Novel Food
Novel foods refer to food products or ingredients whose human consumption in the European Union was negligible before May 15, 1997. These products must comply with strict regulations to ensure their safety and conformity before being placed on the market.
Pharmanager Development, expert reconnu en réglementation Novel Food, vous accompagne dans toutes les étapes clés : de l’évaluation du statut réglementaire à la constitution de dossiers scientifiques complets, en passant par la gestion des soumissions auprès de la Commission Européenne. Grâce à notre base de données Phinn®, nous vous apportons une veille précise et des solutions adaptées à chaque projet.
Novel Food status assessment
We analyze the specifications of your ingredients and manufacturing processes to determine whether they fall under Novel Food status. This critical step allows for a quick feasibility assessment and helps structure an appropriate strategy.
Consultation with an EU Member State
We assist you in preparing and submitting a consultation dossier to an EU Member State. This process determines the Novel Food status of your product in accordance with Article 4 of Regulation (EU) No 2015/2283.
Preparation of Novel Food dossiers
We compile comprehensive scientific dossiers, including bibliographic research, toxicological evaluations, and exposure analyses for target populations. For traditional foods from third countries, we conduct in-depth studies to justify their safety.
Electronic submission to the European Commission
We handle the electronic submission of your dossier to the European Commission and monitor the evaluation process, facilitating interactions with competent authorities.
Regulatory monitoring via Phinn®
With our Phinn® database, we help you anticipate regulatory changes and quickly integrate new updates from the Novel Food catalogue, ensuring continuous compliance for your products.
Pharmanager Development vous accompagne dans :
We assist you in the market launch of your Novel Foods. With our in-depth expertise, we guide you through all necessary steps to ensure the regulatory compliance of your products. We make sure your products meet the requirements of the competent authorities, facilitating their approval and market entry.

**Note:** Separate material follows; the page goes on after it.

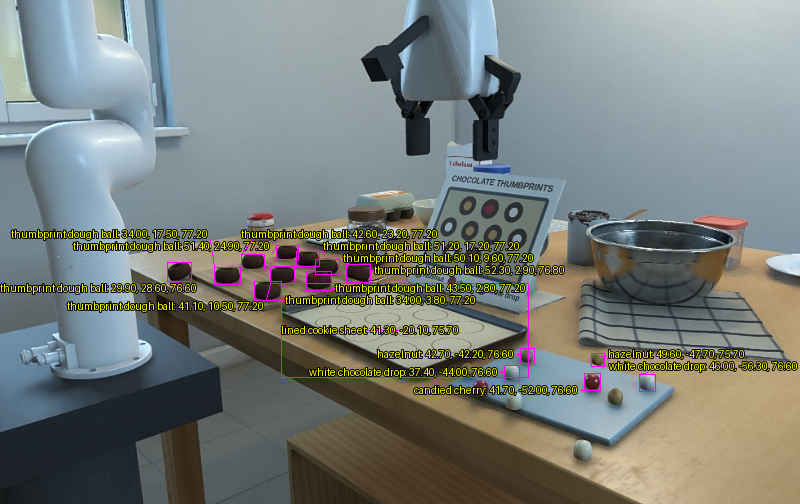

Our approach includes evaluating the regulatory requirements specific to your products, preparing the necessary dossiers, and analyzing and validating claims and labeling. By working with us, you maximize your chances of success by ensuring your products comply with regulatory standards while optimizing their market positioning.
Our answers to your questions
Can you conduct Novel Food assessments?
Yes, Pharmanager Development evaluates whether your product falls under Novel Food status by analyzing its history of use, composition, and manufacturing process. This assessment helps anticipate necessary procedures and ensures regulatory compliance.
What are the criteria for a product to be considered Novel Food?
The Novel Food status depends on its history of use, ingredient specifications, and manufacturing processes. A scientific assessment is essential to confirm this status.
How to obtain Novel Food authorization?
A comprehensive scientific dossier must be submitted to the European Commission, including safety evidence, bibliographic research, and toxicological analyses.
Why seek expert support for Novel Foods?
Working with an expert ensures strategic guidance, reduced processing time, and higher chances of obtaining fast approval.